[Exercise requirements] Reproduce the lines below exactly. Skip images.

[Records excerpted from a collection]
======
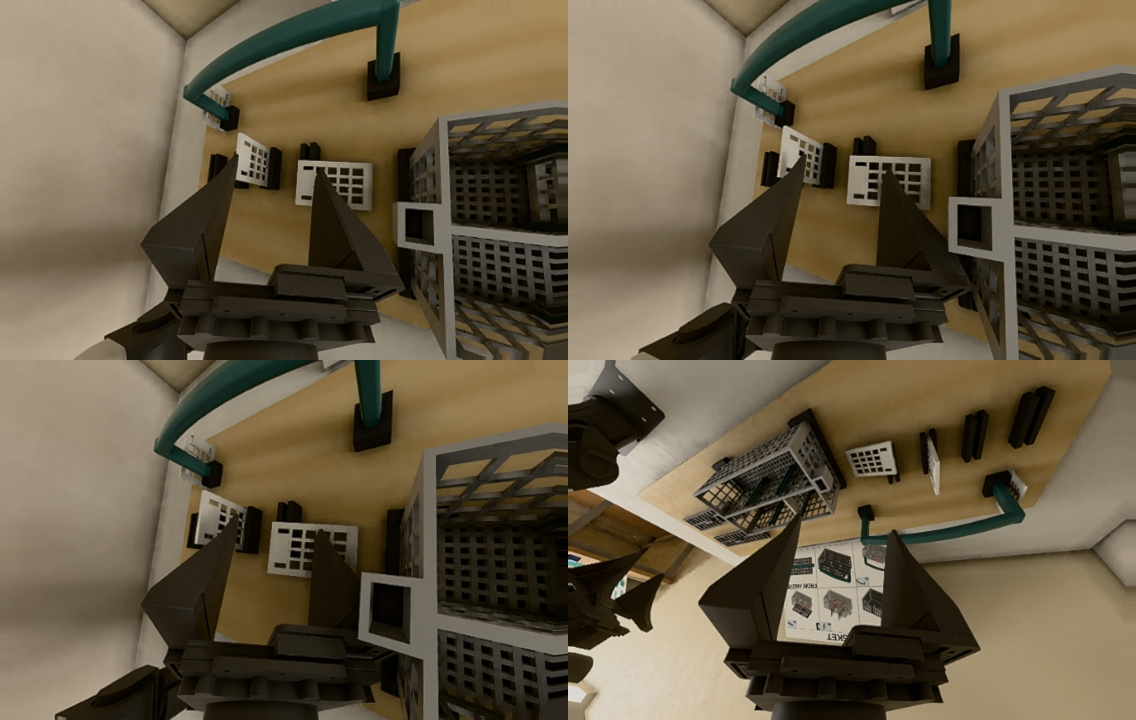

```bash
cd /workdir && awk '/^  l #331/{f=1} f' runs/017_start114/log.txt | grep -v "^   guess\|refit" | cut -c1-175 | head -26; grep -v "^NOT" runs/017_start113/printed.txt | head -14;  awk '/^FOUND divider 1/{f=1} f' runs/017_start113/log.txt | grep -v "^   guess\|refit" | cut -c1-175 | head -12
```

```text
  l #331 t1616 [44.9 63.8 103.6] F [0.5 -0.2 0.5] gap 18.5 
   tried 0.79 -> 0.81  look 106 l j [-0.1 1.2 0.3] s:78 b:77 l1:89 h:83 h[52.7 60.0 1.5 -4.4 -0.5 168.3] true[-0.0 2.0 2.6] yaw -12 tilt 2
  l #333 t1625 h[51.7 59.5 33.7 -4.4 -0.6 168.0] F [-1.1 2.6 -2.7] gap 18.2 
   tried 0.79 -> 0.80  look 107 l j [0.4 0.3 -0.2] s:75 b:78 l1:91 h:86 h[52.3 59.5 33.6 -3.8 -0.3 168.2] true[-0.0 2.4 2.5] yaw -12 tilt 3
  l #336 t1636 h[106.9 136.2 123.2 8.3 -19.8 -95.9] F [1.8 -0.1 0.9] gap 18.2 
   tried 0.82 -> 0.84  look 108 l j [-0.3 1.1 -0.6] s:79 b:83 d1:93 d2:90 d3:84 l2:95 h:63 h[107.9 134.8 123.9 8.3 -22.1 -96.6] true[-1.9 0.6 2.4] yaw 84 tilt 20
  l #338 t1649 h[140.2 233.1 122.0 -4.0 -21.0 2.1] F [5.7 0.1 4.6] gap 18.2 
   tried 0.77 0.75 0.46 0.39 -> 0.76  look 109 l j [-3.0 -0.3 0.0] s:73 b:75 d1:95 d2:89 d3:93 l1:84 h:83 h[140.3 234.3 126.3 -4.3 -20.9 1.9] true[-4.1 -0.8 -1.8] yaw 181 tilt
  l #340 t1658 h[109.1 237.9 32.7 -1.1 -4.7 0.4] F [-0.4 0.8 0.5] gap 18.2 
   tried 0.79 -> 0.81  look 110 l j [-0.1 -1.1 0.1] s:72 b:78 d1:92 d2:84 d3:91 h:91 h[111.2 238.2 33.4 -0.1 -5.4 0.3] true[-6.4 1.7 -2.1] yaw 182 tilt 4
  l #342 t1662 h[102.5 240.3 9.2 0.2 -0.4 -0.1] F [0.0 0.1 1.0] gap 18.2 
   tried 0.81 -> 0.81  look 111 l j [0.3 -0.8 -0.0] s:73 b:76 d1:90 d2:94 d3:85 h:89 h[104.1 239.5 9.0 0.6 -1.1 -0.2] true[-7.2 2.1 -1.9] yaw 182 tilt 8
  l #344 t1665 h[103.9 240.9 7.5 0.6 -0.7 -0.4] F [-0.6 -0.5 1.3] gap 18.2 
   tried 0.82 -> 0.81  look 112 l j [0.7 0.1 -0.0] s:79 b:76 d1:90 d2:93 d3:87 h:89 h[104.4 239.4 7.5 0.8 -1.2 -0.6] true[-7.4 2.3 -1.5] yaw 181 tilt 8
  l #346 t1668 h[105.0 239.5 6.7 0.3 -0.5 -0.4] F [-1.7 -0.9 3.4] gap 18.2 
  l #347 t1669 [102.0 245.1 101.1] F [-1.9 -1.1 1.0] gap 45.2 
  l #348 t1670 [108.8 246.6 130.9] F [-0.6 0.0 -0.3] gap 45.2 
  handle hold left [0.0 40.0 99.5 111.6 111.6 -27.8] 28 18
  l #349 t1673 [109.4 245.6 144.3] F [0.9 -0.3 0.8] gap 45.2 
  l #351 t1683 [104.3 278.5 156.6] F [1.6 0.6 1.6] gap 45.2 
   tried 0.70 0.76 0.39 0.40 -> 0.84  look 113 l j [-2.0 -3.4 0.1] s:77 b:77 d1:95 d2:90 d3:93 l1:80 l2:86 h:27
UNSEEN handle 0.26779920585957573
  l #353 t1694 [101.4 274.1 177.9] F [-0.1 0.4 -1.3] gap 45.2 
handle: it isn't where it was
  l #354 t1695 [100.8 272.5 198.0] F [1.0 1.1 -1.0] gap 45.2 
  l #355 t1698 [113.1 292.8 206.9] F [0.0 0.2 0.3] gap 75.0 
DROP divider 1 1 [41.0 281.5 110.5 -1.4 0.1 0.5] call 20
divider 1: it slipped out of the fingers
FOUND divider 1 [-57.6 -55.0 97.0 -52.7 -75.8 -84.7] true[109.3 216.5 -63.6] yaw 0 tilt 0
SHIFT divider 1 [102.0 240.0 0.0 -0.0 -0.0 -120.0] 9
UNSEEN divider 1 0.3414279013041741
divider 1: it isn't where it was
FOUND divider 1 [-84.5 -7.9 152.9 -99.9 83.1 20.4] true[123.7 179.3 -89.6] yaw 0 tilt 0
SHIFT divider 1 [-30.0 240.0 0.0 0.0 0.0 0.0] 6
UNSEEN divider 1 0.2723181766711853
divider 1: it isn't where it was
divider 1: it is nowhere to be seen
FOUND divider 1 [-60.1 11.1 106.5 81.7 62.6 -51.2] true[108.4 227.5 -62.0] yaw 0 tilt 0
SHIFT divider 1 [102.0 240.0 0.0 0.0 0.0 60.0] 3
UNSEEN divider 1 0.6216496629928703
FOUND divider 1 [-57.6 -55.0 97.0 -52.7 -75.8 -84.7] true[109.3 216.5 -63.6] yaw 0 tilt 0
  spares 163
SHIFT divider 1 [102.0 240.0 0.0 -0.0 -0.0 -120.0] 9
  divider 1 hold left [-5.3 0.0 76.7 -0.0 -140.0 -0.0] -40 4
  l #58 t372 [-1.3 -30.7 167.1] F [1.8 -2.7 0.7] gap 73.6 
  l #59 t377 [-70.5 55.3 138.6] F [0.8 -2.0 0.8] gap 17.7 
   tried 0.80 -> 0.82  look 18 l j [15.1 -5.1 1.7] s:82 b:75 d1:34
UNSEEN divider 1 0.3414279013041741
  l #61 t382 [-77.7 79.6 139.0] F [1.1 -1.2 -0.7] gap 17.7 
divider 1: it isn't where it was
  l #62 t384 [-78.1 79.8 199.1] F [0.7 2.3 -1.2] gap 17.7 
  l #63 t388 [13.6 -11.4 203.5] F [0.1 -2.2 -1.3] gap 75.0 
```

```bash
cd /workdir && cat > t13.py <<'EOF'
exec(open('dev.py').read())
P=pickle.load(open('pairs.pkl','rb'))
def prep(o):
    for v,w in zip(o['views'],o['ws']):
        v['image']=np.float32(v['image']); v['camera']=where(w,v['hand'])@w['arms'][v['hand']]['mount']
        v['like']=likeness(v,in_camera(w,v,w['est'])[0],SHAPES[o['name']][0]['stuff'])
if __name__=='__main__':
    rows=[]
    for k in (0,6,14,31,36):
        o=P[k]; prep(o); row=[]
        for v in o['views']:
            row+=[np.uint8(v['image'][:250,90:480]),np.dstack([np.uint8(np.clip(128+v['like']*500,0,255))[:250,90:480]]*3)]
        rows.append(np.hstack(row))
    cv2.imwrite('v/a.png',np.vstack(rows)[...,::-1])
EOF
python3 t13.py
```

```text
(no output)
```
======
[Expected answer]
```bash
cd /workdir && awk '/^  l #331/{f=1} f' runs/017_start114/log.txt | grep -v "^   guess\|refit" | cut -c1-175 | head -26; grep -v "^NOT" runs/017_start113/printed.txt | head -14;  awk '/^FOUND divider 1/{f=1} f' runs/017_start113/log.txt | grep -v "^   guess\|refit" | cut -c1-175 | head -12
```

```text
  l #331 t1616 [44.9 63.8 103.6] F [0.5 -0.2 0.5] gap 18.5 
   tried 0.79 -> 0.81  look 106 l j [-0.1 1.2 0.3] s:78 b:77 l1:89 h:83 h[52.7 60.0 1.5 -4.4 -0.5 168.3] true[-0.0 2.0 2.6] yaw -12 tilt 2
  l #333 t1625 h[51.7 59.5 33.7 -4.4 -0.6 168.0] F [-1.1 2.6 -2.7] gap 18.2 
   tried 0.79 -> 0.80  look 107 l j [0.4 0.3 -0.2] s:75 b:78 l1:91 h:86 h[52.3 59.5 33.6 -3.8 -0.3 168.2] true[-0.0 2.4 2.5] yaw -12 tilt 3
  l #336 t1636 h[106.9 136.2 123.2 8.3 -19.8 -95.9] F [1.8 -0.1 0.9] gap 18.2 
   tried 0.82 -> 0.84  look 108 l j [-0.3 1.1 -0.6] s:79 b:83 d1:93 d2:90 d3:84 l2:95 h:63 h[107.9 134.8 123.9 8.3 -22.1 -96.6] true[-1.9 0.6 2.4] yaw 84 tilt 20
  l #338 t1649 h[140.2 233.1 122.0 -4.0 -21.0 2.1] F [5.7 0.1 4.6] gap 18.2 
   tried 0.77 0.75 0.46 0.39 -> 0.76  look 109 l j [-3.0 -0.3 0.0] s:73 b:75 d1:95 d2:89 d3:93 l1:84 h:83 h[140.3 234.3 126.3 -4.3 -20.9 1.9] true[-4.1 -0.8 -1.8] yaw 181 tilt
  l #340 t1658 h[109.1 237.9 32.7 -1.1 -4.7 0.4] F [-0.4 0.8 0.5] gap 18.2 
   tried 0.79 -> 0.81  look 110 l j [-0.1 -1.1 0.1] s:72 b:78 d1:92 d2:84 d3:91 h:91 h[111.2 238.2 33.4 -0.1 -5.4 0.3] true[-6.4 1.7 -2.1] yaw 182 tilt 4
  l #342 t1662 h[102.5 240.3 9.2 0.2 -0.4 -0.1] F [0.0 0.1 1.0] gap 18.2 
   tried 0.81 -> 0.81  look 111 l j [0.3 -0.8 -0.0] s:73 b:76 d1:90 d2:94 d3:85 h:89 h[104.1 239.5 9.0 0.6 -1.1 -0.2] true[-7.2 2.1 -1.9] yaw 182 tilt 8
  l #344 t1665 h[103.9 240.9 7.5 0.6 -0.7 -0.4] F [-0.6 -0.5 1.3] gap 18.2 
   tried 0.82 -> 0.81  look 112 l j [0.7 0.1 -0.0] s:79 b:76 d1:90 d2:93 d3:87 h:89 h[104.4 239.4 7.5 0.8 -1.2 -0.6] true[-7.4 2.3 -1.5] yaw 181 tilt 8
  l #346 t1668 h[105.0 239.5 6.7 0.3 -0.5 -0.4] F [-1.7 -0.9 3.4] gap 18.2 
  l #347 t1669 [102.0 245.1 101.1] F [-1.9 -1.1 1.0] gap 45.2 
  l #348 t1670 [108.8 246.6 130.9] F [-0.6 0.0 -0.3] gap 45.2 
  handle hold left [0.0 40.0 99.5 111.6 111.6 -27.8] 28 18
  l #349 t1673 [109.4 245.6 144.3] F [0.9 -0.3 0.8] gap 45.2 
  l #351 t1683 [104.3 278.5 156.6] F [1.6 0.6 1.6] gap 45.2 
   tried 0.70 0.76 0.39 0.40 -> 0.84  look 113 l j [-2.0 -3.4 0.1] s:77 b:77 d1:95 d2:90 d3:93 l1:80 l2:86 h:27
UNSEEN handle 0.26779920585957573
  l #353 t1694 [101.4 274.1 177.9] F [-0.1 0.4 -1.3] gap 45.2 
handle: it isn't where it was
  l #354 t1695 [100.8 272.5 198.0] F [1.0 1.1 -1.0] gap 45.2 
  l #355 t1698 [113.1 292.8 206.9] F [0.0 0.2 0.3] gap 75.0 
DROP divider 1 1 [41.0 281.5 110.5 -1.4 0.1 0.5] call 20
divider 1: it slipped out of the fingers
FOUND divider 1 [-57.6 -55.0 97.0 -52.7 -75.8 -84.7] true[109.3 216.5 -63.6] yaw 0 tilt 0
SHIFT divider 1 [102.0 240.0 0.0 -0.0 -0.0 -120.0] 9
UNSEEN divider 1 0.3414279013041741
divider 1: it isn't where it was
FOUND divider 1 [-84.5 -7.9 152.9 -99.9 83.1 20.4] true[123.7 179.3 -89.6] yaw 0 tilt 0
SHIFT divider 1 [-30.0 240.0 0.0 0.0 0.0 0.0] 6
UNSEEN divider 1 0.2723181766711853
divider 1: it isn't where it was
divider 1: it is nowhere to be seen
FOUND divider 1 [-60.1 11.1 106.5 81.7 62.6 -51.2] true[108.4 227.5 -62.0] yaw 0 tilt 0
SHIFT divider 1 [102.0 240.0 0.0 0.0 0.0 60.0] 3
UNSEEN divider 1 0.6216496629928703
FOUND divider 1 [-57.6 -55.0 97.0 -52.7 -75.8 -84.7] true[109.3 216.5 -63.6] yaw 0 tilt 0
  spares 163
SHIFT divider 1 [102.0 240.0 0.0 -0.0 -0.0 -120.0] 9
  divider 1 hold left [-5.3 0.0 76.7 -0.0 -140.0 -0.0] -40 4
  l #58 t372 [-1.3 -30.7 167.1] F [1.8 -2.7 0.7] gap 73.6 
  l #59 t377 [-70.5 55.3 138.6] F [0.8 -2.0 0.8] gap 17.7 
   tried 0.80 -> 0.82  look 18 l j [15.1 -5.1 1.7] s:82 b:75 d1:34
UNSEEN divider 1 0.3414279013041741
  l #61 t382 [-77.7 79.6 139.0] F [1.1 -1.2 -0.7] gap 17.7 
divider 1: it isn't where it was
  l #62 t384 [-78.1 79.8 199.1] F [0.7 2.3 -1.2] gap 17.7 
  l #63 t388 [13.6 -11.4 203.5] F [0.1 -2.2 -1.3] gap 75.0 
```

```bash
cd /workdir && cat > t13.py <<'EOF'
exec(open('dev.py').read())
P=pickle.load(open('pairs.pkl','rb'))
def prep(o):
    for v,w in zip(o['views'],o['ws']):
        v['image']=np.float32(v['image']); v['camera']=where(w,v['hand'])@w['arms'][v['hand']]['mount']
        v['like']=likeness(v,in_camera(w,v,w['est'])[0],SHAPES[o['name']][0]['stuff'])
if __name__=='__main__':
    rows=[]
    for k in (0,6,14,31,36):
        o=P[k]; prep(o); row=[]
        for v in o['views']:
            row+=[np.uint8(v['image'][:250,90:480]),np.dstack([np.uint8(np.clip(128+v['like']*500,0,255))[:250,90:480]]*3)]
        rows.append(np.hstack(row))
    cv2.imwrite('v/a.png',np.vstack(rows)[...,::-1])
EOF
python3 t13.py
```

```text
(no output)
```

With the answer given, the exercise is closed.